Rattner, a key Democratic fundraiser, had been seen as a rising star in politics with possible Cabinet-level credentials. The auto task force job, it was presumed, would open doors in Washington for a man who, with a net worth of at least $190 million, according to public filings, had little left to prove in the financial world.

A former reporter who made a fortune at firms such as Lazard Freres and the private equity shop he ran, Rattner took the task force job in February and wasted no time in taking the troubled automakers, as well as lender GMAC, through what proved to be their most dramatic restructuring in history.

Traveling between Washington, Detroit and New York, Rattner negotiated with automakers, suppliers, creditors and other stakeholders, and managed to squeeze concessions from stakeholders including the United Auto Workers union and seemingly intractable bondholders.

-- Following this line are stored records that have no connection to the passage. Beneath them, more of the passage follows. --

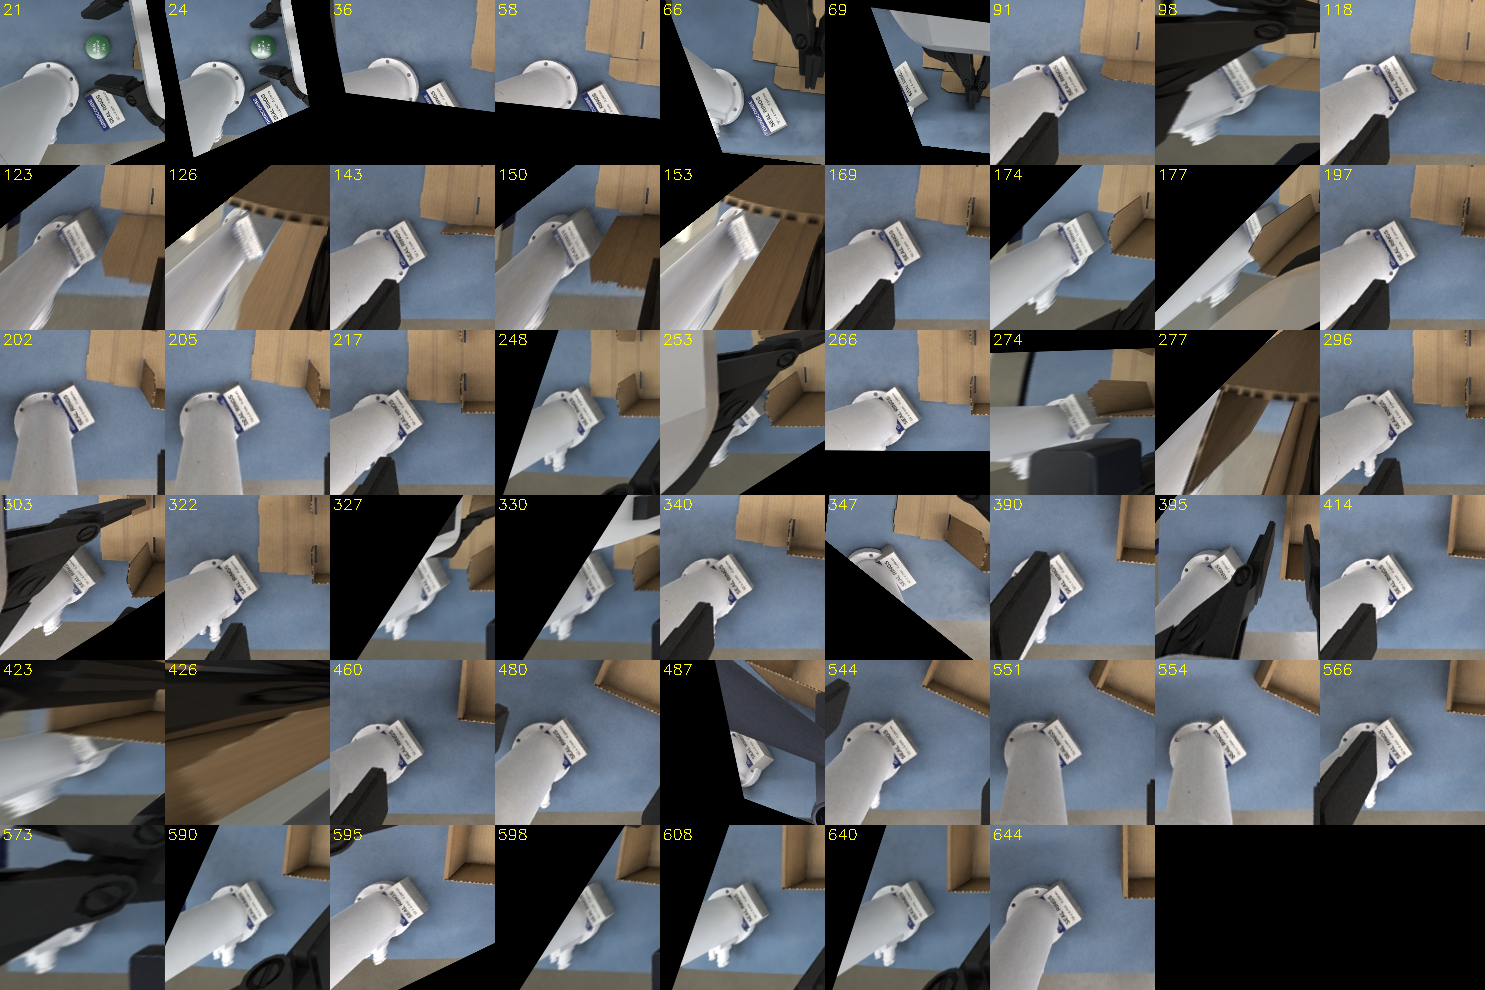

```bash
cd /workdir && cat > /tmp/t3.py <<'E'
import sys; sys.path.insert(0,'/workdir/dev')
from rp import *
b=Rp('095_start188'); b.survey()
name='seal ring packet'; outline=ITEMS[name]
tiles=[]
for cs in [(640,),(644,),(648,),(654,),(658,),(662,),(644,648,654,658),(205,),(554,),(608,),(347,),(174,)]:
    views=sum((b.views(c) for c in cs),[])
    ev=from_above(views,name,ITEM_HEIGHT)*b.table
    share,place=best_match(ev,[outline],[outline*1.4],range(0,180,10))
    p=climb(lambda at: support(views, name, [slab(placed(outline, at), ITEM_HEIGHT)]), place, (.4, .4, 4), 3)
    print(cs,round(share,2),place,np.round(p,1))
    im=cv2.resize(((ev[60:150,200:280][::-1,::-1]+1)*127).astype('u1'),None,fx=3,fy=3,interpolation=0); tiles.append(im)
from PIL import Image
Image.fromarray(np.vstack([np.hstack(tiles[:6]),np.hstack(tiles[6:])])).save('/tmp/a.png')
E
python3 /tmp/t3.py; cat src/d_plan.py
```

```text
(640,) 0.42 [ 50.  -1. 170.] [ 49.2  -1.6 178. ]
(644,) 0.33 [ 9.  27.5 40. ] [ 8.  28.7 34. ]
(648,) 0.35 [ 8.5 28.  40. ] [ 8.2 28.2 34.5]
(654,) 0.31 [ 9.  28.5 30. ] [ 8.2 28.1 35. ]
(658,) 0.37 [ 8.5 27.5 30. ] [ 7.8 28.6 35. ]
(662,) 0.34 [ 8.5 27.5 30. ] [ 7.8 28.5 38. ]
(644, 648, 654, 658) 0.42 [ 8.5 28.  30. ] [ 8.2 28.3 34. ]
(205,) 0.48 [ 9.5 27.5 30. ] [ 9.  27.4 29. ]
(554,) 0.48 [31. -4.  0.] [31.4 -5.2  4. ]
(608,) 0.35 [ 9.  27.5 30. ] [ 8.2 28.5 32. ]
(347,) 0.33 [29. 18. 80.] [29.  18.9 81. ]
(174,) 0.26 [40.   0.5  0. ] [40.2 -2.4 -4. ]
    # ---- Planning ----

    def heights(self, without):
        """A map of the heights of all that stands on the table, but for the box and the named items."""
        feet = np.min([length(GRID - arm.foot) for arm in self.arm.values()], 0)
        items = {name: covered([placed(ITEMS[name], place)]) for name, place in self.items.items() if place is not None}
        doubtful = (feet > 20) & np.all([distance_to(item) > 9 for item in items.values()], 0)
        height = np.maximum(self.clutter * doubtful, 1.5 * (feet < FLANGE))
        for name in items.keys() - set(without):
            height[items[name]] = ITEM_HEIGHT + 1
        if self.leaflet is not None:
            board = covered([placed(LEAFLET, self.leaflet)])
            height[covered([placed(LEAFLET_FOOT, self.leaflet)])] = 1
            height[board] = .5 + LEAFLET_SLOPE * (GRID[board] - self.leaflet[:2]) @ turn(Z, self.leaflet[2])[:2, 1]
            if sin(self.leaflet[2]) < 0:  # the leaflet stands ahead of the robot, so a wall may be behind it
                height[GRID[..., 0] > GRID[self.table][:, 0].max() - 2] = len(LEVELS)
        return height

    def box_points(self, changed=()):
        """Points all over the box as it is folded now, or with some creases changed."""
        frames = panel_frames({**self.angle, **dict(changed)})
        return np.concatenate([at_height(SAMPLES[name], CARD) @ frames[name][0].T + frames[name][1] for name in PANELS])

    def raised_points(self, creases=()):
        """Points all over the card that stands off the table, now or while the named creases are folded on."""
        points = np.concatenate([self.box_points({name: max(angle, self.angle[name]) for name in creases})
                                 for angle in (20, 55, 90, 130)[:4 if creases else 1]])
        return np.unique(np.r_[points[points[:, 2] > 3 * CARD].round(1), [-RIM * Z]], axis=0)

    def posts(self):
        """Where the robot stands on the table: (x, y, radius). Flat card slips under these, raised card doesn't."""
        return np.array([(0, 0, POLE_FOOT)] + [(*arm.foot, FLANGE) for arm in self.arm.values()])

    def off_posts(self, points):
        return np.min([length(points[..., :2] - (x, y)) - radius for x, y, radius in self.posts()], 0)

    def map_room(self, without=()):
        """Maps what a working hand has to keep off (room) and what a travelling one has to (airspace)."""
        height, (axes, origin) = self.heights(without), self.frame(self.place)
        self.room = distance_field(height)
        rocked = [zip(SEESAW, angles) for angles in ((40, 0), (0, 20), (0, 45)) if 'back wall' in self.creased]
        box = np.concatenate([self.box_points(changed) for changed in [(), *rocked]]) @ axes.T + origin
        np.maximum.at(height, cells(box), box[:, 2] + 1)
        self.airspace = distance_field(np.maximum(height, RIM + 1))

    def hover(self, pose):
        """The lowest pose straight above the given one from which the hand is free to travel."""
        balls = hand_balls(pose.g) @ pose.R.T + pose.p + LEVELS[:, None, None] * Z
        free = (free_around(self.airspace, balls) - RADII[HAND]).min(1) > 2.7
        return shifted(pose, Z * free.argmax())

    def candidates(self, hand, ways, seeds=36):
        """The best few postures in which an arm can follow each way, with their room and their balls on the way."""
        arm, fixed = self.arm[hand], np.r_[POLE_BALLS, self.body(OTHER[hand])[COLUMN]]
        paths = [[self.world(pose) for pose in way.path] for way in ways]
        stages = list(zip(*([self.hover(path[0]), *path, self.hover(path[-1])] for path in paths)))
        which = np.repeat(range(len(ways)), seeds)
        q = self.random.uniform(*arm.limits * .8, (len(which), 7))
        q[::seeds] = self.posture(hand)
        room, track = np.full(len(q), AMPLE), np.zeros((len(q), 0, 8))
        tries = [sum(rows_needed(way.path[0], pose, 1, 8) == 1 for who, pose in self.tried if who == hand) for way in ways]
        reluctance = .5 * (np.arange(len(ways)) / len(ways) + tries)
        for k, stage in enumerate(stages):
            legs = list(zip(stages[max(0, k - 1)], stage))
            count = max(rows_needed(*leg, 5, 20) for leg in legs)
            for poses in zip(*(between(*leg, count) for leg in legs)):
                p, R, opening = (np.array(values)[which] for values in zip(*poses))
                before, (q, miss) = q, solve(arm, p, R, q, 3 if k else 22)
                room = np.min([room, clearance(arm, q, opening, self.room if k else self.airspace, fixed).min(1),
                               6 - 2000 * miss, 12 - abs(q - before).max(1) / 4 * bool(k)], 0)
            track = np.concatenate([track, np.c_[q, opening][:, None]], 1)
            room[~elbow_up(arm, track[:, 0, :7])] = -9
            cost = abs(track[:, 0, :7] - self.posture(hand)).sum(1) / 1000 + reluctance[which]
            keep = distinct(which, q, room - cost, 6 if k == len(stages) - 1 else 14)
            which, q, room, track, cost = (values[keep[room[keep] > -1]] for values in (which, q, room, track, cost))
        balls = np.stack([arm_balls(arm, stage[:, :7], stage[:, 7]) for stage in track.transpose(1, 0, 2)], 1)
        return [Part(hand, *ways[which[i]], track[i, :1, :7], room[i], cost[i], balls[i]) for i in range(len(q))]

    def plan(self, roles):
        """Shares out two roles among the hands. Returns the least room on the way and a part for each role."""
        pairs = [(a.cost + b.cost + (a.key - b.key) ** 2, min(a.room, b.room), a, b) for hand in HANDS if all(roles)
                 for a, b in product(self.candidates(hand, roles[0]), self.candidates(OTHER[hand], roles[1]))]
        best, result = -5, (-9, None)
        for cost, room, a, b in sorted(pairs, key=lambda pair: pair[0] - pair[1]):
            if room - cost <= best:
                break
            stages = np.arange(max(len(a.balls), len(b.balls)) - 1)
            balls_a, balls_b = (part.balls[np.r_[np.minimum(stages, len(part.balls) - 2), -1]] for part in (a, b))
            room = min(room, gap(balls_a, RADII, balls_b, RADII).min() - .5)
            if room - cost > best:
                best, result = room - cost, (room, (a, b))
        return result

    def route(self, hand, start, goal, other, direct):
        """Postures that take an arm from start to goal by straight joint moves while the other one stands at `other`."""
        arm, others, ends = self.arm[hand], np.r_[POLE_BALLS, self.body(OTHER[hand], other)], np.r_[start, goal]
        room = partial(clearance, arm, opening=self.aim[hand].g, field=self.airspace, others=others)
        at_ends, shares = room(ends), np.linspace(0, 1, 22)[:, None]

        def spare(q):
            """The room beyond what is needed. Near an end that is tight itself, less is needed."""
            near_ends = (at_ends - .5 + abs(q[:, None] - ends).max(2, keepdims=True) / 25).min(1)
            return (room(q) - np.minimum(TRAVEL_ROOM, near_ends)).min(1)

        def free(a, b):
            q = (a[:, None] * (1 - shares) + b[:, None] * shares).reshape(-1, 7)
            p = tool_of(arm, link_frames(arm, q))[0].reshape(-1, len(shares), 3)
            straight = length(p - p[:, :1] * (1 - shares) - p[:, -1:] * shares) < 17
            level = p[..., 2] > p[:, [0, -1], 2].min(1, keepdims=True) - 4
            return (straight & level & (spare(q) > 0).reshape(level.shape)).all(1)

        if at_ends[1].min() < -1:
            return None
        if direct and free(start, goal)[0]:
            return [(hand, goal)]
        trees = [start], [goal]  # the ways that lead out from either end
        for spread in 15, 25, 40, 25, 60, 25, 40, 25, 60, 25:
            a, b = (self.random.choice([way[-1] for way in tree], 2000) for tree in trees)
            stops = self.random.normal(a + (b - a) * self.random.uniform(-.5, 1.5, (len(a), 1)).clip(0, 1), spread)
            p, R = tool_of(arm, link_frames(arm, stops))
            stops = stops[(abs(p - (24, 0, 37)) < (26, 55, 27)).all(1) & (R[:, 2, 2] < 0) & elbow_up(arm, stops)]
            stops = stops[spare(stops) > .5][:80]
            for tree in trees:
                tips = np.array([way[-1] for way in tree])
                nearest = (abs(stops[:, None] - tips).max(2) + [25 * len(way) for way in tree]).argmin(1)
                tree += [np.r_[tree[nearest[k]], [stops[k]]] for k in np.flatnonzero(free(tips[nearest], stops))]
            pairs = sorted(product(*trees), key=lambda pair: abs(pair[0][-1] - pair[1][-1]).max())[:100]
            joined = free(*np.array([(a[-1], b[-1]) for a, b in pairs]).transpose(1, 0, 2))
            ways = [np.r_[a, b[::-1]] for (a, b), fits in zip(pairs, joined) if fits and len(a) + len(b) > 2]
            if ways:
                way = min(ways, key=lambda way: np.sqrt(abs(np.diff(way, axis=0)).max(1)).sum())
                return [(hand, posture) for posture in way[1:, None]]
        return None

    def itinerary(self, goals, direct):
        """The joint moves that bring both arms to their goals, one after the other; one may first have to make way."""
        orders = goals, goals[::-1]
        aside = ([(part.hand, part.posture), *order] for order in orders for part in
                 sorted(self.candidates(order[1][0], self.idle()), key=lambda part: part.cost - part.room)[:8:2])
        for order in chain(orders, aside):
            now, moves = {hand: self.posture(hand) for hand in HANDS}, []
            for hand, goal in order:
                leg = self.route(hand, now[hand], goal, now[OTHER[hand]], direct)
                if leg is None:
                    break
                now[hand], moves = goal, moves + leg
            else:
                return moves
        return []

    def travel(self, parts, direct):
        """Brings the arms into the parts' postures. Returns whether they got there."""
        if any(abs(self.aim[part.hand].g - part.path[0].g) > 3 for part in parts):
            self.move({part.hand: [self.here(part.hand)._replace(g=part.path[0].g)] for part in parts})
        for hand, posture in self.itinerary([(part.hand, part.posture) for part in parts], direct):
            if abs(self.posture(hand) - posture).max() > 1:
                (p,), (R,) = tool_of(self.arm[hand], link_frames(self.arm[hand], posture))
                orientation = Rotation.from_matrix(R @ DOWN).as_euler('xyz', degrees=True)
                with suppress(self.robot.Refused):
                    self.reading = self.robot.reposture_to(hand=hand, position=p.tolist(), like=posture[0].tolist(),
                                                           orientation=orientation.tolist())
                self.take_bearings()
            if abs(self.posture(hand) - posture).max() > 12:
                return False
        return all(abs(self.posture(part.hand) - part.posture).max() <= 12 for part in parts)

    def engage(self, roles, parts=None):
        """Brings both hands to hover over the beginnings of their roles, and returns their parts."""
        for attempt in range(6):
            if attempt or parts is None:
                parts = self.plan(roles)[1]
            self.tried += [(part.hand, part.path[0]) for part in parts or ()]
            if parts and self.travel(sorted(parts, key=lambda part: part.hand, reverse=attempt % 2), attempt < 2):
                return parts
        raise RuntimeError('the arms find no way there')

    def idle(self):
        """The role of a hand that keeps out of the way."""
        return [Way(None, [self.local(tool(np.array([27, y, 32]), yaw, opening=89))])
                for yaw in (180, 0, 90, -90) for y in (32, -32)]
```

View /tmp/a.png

Along the way, Rattner was lauded for helping push through changes to an industry that would have been unthinkable only a year ago.

"No one can question the care he showed when trying to balance the sometimes conflicting interests of stakeholders in the efforts of Chrysler and GM to restructure themselves," said Rep. John D. Dingell (D-Mich.) in response to the news Monday.

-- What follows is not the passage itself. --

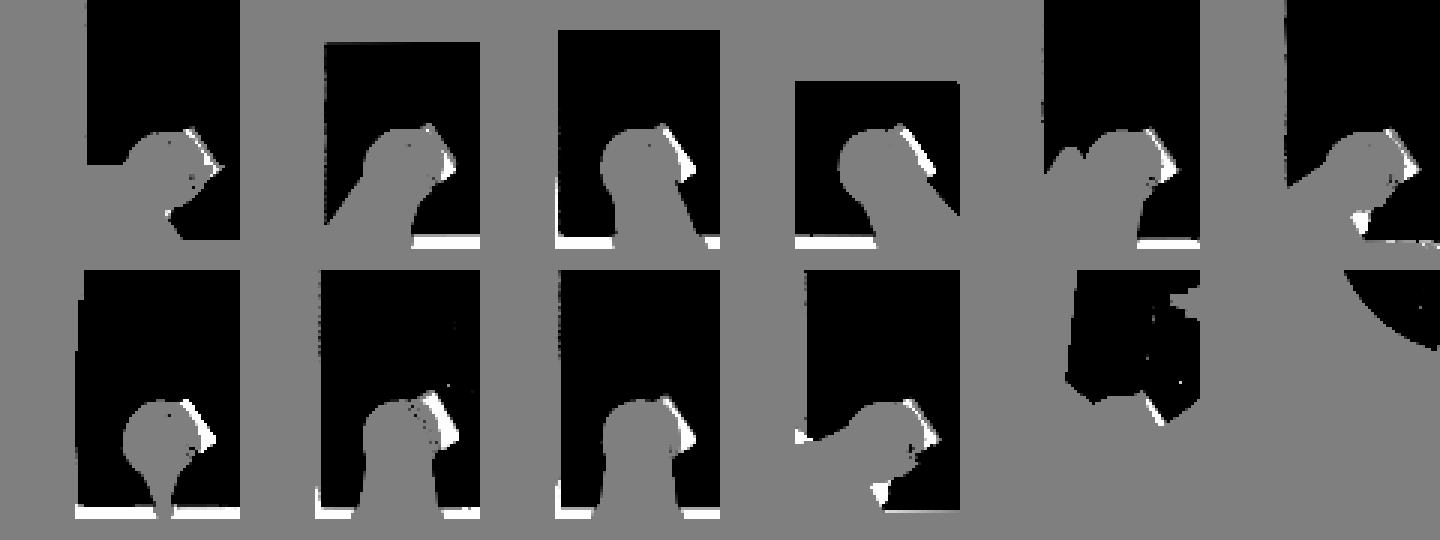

Today, GM has less than a third the debt it did prior to Rattner's involvement, Chrysler is controlled by Italian automaker Fiat and former GM lending arm GMAC is a full-fledged bank.

Collectively, those three companies have received about $75 billion in federal financing since late last year, and the government now controls nearly 61% of GM and 8% of Chrysler.

But with the heaviest lifting completed, and both automakers having emerged from bankruptcy, Rattner will return to New York.

He will not return to Quadrangle Group, the private equity firm he helped found, a source familiar with the situation said. A spokesman for Quadrangle declined to comment.

Despite the accomplishments, Rattner has been dogged by Quadrangle's links to an influence-peddling scandal in New York involving a public employee pension fund.

New York's attorney general has filed criminal charges in the case, and although the White House has publicly said that Rattner was not a target of the investigation, the situation was an uncomfortable one for the so-called car czar and the administration.

Nevertheless, Geithner said Monday that he hoped Rattner "takes another opportunity to bring his unique skills to government service in the future."

Bloom, a former investment banker with extensive experience in labor union reorganization, will help the task force transition "away from day-to-day restructuring to monitoring this vital industry and protecting the substantial investment the American taxpayers have made in GM, Chrysler and GMAC," Geithner said.